I'm a fan of the Old-Timey. How about you?

Versatile Rapport

This is the goal* here, fellas: the Holy Grail of friendship where best friends and lifelong friends tend to spring from. You can talk about anything under the sun and know that they won't judge you for it. You can invite them to anything from a concert to the movies to comic con. How do we achieve this?

We begin with the standard advice of "find something in common," though that's required - it's just an easy beginning. Instead of continuing on that topic forever, you jump topics to something else you have as an interest. Talk about that, see how it goes, and jump to another topic.

Your conversation partner will come to view you as someone they can bring up any topic with. You are approachable, open, and trustworthy. There are a few more general tips I would throw in on top to really drive this home:

  1. If your partner is really lighting up, stay on the topic for a while until it stalls. Be brave enough to let silence hang for a second, allowing your partner to take the lead.
  2. After a topic change, watch for if they're comfortable with the new topic. Did they stop talking? Are they still engaged? If they seem uncomfortable, finish up what you were saying and move on.
  3. Once a topic has passed, don't dredge it back up. This can be difficult when you find you're grasping at straws. Move forward to cover more ground, not back. How do you bring up a topic that's not very related? "That reminds me of X" or "I don't know why, but this makes me think of Y"
  4. Meet in as many different environments you can. This is the physical version of covering a lot of topics. It will feel more natural seeing you in new environments.
  5. Reserve judgment on anything - whether it be on your conversation partner or random people.
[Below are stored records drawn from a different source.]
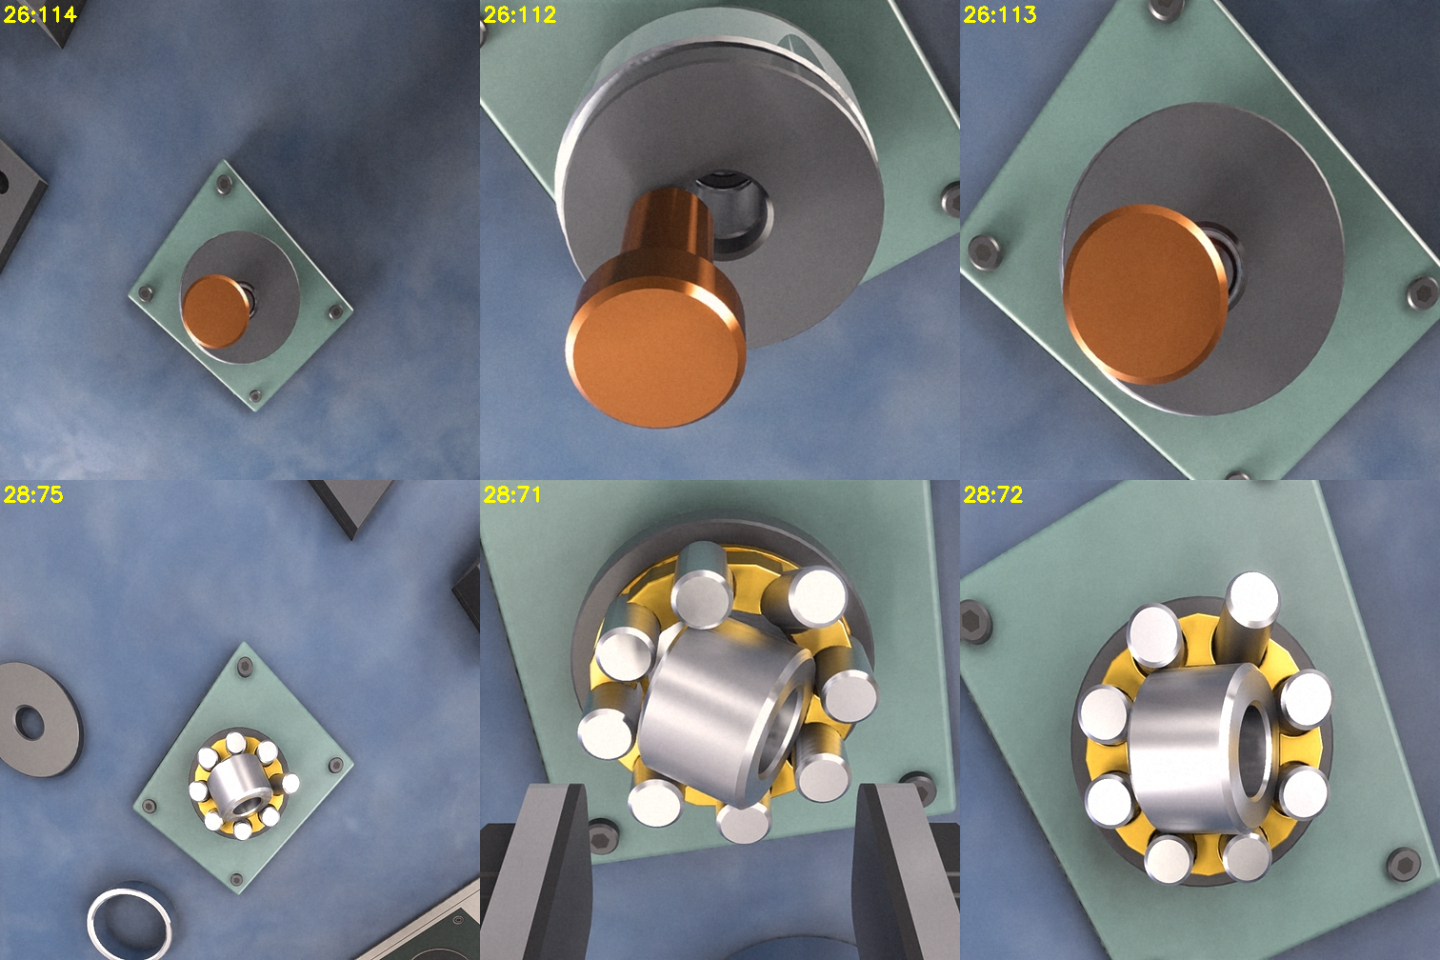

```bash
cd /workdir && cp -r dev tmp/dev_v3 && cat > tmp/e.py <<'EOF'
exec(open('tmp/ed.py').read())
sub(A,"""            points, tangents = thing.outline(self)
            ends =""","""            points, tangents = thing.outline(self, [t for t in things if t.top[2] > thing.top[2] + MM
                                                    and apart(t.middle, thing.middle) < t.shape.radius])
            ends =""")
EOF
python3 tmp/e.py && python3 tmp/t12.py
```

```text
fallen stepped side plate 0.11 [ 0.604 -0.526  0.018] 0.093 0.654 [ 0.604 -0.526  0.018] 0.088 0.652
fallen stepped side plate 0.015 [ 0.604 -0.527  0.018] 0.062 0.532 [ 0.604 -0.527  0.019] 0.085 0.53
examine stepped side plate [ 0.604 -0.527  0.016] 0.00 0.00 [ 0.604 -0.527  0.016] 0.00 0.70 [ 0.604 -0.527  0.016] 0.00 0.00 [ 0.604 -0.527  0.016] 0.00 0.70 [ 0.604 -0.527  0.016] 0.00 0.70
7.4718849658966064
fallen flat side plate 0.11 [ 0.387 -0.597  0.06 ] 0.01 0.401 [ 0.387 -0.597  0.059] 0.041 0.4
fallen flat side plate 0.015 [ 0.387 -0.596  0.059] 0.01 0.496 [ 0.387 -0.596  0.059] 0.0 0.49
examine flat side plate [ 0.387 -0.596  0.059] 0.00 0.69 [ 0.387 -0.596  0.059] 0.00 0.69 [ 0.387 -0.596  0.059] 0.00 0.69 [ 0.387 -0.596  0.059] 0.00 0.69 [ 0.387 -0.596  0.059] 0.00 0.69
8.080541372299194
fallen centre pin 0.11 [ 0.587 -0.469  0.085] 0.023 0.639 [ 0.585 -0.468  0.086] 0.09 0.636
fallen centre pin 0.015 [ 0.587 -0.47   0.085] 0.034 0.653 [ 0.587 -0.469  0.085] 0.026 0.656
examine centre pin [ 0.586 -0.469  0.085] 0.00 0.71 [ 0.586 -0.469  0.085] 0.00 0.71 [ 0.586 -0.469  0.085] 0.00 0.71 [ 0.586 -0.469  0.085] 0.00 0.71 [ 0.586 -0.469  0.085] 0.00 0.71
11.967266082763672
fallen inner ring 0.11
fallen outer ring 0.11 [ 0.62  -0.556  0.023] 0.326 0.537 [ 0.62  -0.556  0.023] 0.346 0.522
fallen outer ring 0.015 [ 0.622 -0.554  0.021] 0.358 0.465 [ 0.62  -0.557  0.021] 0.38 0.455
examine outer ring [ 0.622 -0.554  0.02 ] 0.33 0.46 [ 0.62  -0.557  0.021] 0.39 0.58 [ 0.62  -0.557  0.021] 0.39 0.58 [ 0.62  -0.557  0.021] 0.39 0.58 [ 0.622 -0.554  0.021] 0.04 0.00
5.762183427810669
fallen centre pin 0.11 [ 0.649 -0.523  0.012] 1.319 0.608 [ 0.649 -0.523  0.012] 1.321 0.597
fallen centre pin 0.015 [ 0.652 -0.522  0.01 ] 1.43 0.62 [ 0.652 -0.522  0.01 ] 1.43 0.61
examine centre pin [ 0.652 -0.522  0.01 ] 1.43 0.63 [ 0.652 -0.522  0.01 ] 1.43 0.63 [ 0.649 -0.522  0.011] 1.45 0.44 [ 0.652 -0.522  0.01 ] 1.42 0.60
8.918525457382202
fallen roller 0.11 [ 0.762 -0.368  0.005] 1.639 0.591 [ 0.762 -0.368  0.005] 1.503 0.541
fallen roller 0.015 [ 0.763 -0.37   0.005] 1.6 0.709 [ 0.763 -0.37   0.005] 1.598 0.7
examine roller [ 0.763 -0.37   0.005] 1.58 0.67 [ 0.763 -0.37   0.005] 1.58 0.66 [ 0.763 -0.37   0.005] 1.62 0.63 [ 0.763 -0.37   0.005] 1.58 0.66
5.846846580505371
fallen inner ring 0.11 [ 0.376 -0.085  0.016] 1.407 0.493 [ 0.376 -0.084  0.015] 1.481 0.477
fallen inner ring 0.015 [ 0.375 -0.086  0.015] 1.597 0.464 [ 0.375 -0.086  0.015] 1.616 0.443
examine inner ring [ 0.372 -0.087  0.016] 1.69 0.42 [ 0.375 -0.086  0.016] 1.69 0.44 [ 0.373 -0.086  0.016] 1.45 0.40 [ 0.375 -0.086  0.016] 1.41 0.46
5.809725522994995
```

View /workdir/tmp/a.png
Nothing clams people up more than the fear of being judged.
  6. Tell stories that you heard or from your past; avoid constant interviewing.
  7. Reciprocity; Share something personal, and give them the opportunity to share something back.
  8. Fractionation; 2 steps forward, 1 step back. Follow this with your sharing and it will be difficult to overshare. Be aware that a step should be something a little smaller, like a pleasant story from your childhood. Nothing traumatic.
  9. Throw out opinions on things. "I'm not a fan of the blazer and V-neck combination." Sure, it's random, but it will usually drive the conversation with them offering their opinion.
  10. Related to the last one: Nothing is embarrassing unless you allow it to be. Bad things happen to all of us. Learn to laugh at it and you'll lead a much happier life.
  11. Accept their opinions and perspectives as their truth. It may not mesh with yours, but it's equally valid.
  12. Gotta say, not a fan.
  13. Give them your attention instead of waiting for your turn to talk. By keeping your phone in your pocket, you'll already be leaps and bounds ahead of most people today.
  14. Say Yes to as many social offers as you can. This can be a self-fulfilling prophecy, as you'll get more offers to do things the more times you say yes. If you can't make an invitation, counter offer with either a reschedule or another activity altogether.
Follow these points and you'll be making friends all over the place. It should also be pointed out that this is more for the beginning of the friendship. If you've covered various topics and want to go deeper, feel free - they're guidelines more than steadfast rules. I'd be happy to expand on any of these points, but this post is getting unwieldy as it is. If you enjoyed it or want to know more, please comment and I would be happy to expand on whichever points you like!

One final point I'd like to make: The number one thing that matters for any relationship is the amount of time you dedicate toward it. As obvious as it should be: People spend time on what - and whom - they care about.

Editing Music: Weathered by Jack Garratt

*That's if you aren't looking for a purely functional friend. There's nothing wrong with deep rapport so long as that's what you want to get.